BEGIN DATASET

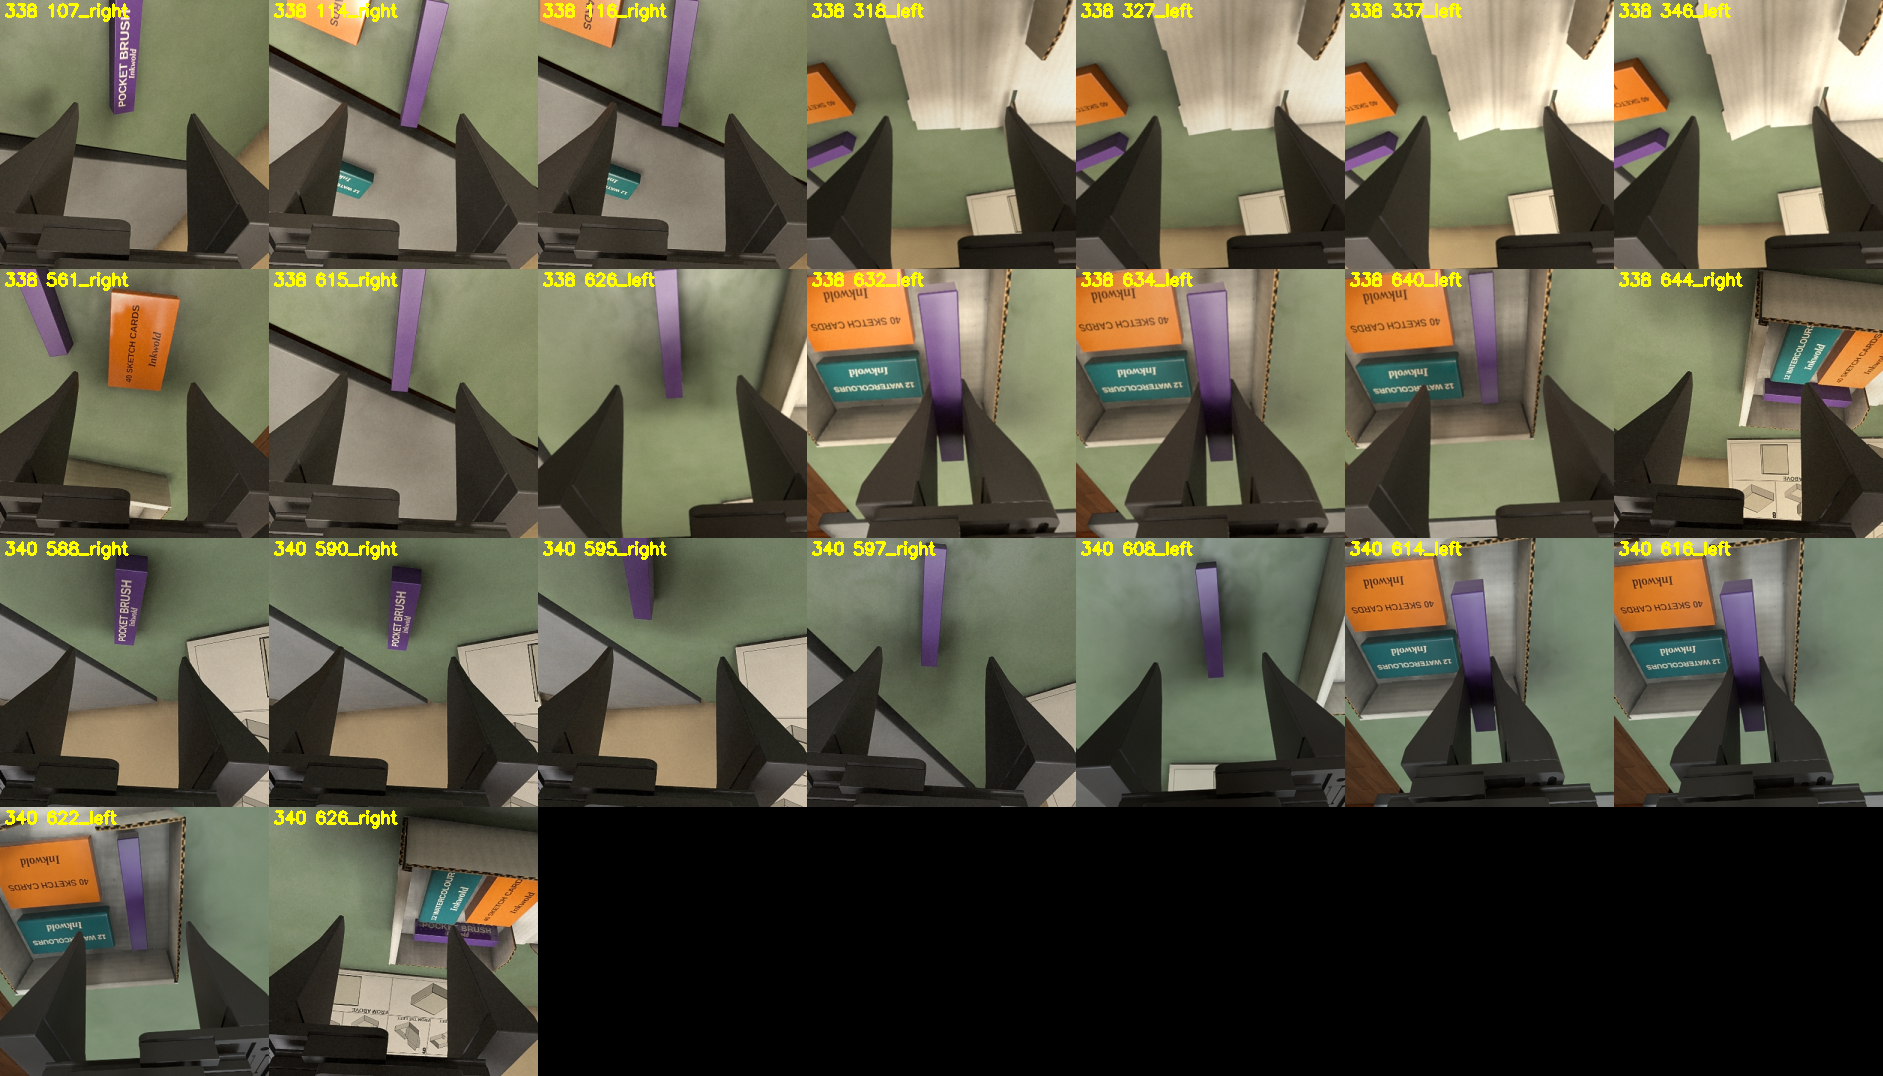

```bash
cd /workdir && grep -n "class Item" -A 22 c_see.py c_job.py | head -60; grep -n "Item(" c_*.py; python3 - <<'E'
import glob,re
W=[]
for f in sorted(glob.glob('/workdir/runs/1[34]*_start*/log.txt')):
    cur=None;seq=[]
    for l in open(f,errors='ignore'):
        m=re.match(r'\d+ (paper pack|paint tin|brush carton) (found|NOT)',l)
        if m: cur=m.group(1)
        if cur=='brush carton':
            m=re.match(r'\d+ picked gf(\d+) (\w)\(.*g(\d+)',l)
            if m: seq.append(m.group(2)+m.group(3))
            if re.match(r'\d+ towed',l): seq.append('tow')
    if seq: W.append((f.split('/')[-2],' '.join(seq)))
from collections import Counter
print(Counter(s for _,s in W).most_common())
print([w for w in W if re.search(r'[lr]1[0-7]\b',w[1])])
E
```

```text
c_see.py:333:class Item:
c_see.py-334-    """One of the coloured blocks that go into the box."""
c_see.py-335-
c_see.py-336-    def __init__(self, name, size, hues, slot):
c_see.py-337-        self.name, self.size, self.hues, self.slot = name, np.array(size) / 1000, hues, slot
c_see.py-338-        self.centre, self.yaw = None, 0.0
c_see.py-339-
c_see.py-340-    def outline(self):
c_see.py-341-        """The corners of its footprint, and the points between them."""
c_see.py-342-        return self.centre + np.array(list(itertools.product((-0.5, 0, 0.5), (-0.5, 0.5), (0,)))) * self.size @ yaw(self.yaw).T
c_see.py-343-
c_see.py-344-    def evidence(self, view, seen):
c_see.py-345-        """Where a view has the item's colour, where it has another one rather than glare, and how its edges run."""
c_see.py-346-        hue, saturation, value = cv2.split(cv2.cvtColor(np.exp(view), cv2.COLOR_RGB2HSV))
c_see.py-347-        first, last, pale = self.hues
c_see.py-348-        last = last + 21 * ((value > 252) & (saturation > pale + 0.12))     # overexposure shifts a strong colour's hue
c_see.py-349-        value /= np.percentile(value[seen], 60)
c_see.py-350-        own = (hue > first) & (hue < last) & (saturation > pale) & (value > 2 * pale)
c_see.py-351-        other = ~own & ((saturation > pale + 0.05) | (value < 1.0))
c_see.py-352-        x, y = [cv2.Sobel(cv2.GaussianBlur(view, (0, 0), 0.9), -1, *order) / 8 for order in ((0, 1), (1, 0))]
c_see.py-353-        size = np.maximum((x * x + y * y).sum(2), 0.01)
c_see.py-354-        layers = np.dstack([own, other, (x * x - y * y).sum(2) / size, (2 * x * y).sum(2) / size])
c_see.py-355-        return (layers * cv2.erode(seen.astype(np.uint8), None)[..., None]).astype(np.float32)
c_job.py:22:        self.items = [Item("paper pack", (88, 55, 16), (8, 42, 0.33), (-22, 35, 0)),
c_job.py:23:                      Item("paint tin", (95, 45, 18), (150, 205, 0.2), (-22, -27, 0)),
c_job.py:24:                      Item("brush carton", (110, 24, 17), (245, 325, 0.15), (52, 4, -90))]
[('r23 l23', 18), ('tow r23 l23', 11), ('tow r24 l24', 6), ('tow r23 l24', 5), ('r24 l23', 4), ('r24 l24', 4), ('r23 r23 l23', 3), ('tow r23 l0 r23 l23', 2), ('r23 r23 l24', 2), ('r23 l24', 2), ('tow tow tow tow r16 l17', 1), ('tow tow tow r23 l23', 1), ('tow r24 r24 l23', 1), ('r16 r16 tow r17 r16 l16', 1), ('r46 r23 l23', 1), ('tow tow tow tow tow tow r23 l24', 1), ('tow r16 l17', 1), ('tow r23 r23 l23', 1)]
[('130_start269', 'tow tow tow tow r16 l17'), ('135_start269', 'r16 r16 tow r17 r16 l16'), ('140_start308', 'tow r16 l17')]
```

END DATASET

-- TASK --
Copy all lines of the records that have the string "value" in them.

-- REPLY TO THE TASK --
c_see.py-346-        hue, saturation, value = cv2.split(cv2.cvtColor(np.exp(view), cv2.COLOR_RGB2HSV))
c_see.py-348-        last = last + 21 * ((value > 252) & (saturation > pale + 0.12))     # overexposure shifts a strong colour's hue
c_see.py-349-        value /= np.percentile(value[seen], 60)
c_see.py-350-        own = (hue > first) & (hue < last) & (saturation > pale) & (value > 2 * pale)
c_see.py-351-        other = ~own & ((saturation > pale + 0.05) | (value < 1.0))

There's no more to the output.